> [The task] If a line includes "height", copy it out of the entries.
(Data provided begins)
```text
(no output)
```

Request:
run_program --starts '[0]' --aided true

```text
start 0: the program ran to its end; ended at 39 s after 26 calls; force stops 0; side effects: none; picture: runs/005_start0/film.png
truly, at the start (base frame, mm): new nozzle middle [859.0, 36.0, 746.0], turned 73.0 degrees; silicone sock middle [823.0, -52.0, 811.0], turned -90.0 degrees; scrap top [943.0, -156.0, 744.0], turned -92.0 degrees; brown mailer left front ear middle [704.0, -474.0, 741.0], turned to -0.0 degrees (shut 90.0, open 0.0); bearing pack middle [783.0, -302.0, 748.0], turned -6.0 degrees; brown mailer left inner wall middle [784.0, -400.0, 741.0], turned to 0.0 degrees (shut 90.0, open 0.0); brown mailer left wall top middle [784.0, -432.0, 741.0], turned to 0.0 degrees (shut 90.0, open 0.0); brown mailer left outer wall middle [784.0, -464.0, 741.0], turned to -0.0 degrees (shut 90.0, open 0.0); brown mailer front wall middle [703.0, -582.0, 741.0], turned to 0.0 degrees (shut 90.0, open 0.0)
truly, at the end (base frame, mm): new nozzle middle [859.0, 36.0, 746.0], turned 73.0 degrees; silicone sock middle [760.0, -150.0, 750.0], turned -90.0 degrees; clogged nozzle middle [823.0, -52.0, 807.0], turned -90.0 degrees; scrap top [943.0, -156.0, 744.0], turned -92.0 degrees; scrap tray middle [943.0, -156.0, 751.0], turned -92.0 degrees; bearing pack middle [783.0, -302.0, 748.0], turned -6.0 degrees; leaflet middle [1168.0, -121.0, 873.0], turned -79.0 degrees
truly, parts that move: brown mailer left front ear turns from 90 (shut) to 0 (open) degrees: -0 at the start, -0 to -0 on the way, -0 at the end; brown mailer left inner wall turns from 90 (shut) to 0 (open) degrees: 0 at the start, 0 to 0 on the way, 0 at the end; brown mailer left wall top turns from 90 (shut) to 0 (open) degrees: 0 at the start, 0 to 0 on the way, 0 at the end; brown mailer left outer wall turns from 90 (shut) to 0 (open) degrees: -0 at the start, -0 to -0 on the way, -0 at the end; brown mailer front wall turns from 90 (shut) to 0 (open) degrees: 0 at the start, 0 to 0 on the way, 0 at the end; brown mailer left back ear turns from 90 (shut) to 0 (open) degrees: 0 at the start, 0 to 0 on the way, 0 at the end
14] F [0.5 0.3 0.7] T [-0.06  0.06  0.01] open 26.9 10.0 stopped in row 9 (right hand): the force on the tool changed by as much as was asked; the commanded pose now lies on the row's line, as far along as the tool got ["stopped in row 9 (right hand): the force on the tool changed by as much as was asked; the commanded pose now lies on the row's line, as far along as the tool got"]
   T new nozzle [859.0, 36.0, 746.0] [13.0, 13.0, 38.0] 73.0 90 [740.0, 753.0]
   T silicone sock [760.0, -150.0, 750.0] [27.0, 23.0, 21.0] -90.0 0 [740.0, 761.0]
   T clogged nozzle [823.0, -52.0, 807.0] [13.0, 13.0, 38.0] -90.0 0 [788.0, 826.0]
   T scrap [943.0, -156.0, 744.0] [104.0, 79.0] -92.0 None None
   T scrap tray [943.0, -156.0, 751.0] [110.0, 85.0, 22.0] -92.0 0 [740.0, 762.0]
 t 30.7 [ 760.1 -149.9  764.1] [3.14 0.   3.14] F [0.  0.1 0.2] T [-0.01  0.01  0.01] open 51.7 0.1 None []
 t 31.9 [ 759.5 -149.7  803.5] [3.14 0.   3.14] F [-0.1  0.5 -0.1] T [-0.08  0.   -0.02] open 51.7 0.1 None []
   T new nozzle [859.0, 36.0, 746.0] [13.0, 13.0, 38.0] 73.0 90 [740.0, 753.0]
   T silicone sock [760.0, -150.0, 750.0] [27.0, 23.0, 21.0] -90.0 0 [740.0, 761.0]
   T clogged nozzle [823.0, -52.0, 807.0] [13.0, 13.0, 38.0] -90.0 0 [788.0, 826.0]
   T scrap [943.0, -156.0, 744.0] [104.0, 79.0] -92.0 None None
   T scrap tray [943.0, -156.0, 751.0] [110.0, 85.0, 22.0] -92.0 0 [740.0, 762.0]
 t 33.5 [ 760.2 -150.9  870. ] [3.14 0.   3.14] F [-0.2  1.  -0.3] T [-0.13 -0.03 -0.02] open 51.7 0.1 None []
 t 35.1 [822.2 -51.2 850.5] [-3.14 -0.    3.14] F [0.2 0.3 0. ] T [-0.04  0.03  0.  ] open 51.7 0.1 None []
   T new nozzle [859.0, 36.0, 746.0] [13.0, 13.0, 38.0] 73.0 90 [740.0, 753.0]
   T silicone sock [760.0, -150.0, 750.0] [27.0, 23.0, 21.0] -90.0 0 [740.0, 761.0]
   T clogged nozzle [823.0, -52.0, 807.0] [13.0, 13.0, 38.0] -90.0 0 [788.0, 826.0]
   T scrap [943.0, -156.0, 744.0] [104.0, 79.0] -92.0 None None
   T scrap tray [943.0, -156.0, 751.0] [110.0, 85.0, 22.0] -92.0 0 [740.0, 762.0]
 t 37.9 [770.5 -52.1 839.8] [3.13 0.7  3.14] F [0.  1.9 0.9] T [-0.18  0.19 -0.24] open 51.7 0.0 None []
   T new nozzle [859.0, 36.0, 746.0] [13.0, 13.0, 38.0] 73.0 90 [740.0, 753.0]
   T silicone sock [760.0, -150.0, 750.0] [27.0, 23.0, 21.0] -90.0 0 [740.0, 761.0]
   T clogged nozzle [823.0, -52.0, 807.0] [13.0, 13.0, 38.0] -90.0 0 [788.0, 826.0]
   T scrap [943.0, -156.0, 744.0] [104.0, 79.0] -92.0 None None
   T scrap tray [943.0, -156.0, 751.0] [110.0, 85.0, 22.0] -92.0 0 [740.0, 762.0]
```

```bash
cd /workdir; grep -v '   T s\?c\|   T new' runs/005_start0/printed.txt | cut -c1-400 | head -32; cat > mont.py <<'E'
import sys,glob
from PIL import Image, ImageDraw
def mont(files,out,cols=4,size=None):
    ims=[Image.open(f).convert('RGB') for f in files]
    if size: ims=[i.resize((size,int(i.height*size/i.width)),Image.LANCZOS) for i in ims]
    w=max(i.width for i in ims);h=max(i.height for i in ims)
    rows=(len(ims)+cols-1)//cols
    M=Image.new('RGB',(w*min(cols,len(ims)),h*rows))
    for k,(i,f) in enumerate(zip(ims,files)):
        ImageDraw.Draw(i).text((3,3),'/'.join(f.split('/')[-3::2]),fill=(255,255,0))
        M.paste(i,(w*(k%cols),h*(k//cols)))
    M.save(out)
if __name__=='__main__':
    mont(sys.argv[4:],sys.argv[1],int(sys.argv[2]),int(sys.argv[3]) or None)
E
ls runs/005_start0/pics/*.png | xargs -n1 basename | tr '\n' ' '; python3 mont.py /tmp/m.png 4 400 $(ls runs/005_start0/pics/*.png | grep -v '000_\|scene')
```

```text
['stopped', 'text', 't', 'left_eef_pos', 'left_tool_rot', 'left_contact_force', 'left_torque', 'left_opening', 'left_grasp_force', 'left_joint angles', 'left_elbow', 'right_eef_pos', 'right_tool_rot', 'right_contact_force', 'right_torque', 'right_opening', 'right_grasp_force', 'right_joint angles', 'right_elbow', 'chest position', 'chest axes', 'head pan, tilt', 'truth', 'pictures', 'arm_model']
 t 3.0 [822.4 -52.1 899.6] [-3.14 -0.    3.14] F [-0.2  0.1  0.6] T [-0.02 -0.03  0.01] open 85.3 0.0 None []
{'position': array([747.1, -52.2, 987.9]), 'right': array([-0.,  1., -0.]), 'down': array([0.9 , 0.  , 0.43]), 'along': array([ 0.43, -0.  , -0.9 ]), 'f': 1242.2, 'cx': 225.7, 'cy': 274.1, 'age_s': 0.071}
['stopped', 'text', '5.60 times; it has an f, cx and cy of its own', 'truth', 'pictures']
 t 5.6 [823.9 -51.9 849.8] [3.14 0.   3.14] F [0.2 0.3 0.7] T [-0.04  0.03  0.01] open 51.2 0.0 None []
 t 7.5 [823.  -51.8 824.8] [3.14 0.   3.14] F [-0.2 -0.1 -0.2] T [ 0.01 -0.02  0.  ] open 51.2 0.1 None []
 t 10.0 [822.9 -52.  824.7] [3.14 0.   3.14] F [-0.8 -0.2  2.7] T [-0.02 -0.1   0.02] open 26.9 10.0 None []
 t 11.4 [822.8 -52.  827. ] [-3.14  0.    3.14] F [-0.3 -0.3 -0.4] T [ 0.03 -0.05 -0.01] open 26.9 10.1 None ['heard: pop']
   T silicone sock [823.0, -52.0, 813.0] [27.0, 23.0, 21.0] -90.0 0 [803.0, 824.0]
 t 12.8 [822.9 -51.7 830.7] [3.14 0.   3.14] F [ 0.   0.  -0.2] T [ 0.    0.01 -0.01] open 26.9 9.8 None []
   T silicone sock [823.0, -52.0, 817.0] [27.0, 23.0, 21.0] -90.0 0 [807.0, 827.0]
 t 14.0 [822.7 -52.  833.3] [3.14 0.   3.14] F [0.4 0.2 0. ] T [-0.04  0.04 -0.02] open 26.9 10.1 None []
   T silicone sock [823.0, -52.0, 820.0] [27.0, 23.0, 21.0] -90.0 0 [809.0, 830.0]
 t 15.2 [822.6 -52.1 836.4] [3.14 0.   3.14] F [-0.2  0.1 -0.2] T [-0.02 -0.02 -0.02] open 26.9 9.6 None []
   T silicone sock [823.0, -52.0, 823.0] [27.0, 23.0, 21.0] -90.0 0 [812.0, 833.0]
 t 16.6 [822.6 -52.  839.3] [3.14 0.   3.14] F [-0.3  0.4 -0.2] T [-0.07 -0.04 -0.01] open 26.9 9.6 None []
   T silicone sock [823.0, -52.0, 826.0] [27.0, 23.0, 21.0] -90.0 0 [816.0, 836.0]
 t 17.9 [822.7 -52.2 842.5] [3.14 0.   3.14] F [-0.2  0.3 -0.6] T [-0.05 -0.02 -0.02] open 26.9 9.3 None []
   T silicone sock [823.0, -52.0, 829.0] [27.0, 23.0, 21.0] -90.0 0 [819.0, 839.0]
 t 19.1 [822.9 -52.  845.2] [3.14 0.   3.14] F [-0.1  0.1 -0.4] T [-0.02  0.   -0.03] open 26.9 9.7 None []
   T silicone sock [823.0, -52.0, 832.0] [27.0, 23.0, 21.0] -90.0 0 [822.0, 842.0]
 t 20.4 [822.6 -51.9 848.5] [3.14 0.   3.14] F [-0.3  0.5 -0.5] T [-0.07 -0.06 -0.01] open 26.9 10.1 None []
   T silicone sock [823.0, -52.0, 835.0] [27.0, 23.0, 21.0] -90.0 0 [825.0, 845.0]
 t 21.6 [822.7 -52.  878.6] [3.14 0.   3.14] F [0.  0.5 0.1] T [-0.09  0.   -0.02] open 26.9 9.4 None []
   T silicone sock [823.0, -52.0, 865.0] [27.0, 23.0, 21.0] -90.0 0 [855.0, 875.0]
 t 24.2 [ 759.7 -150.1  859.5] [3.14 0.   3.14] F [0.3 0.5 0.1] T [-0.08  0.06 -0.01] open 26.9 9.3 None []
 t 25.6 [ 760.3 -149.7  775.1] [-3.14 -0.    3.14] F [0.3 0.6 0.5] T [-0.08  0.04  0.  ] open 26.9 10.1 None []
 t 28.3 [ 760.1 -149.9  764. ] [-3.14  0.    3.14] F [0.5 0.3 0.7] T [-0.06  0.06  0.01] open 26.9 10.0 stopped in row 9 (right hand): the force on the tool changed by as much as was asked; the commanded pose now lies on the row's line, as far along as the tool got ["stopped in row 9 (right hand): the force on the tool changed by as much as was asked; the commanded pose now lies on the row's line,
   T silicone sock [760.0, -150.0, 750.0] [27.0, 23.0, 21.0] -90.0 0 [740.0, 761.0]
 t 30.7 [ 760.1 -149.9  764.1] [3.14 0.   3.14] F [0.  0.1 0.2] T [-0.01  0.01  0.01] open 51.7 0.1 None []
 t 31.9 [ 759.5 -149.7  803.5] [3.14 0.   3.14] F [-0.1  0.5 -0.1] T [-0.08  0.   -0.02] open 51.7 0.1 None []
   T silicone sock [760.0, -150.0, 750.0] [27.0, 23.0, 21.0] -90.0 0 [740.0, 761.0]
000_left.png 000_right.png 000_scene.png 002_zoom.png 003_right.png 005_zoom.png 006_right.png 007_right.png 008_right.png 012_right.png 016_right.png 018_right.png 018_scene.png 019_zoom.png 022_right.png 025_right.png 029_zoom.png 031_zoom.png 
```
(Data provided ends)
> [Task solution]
    if size: ims=[i.resize((size,int(i.height*size/i.width)),Image.LANCZOS) for i in ims]
    w=max(i.width for i in ims);h=max(i.height for i in ims)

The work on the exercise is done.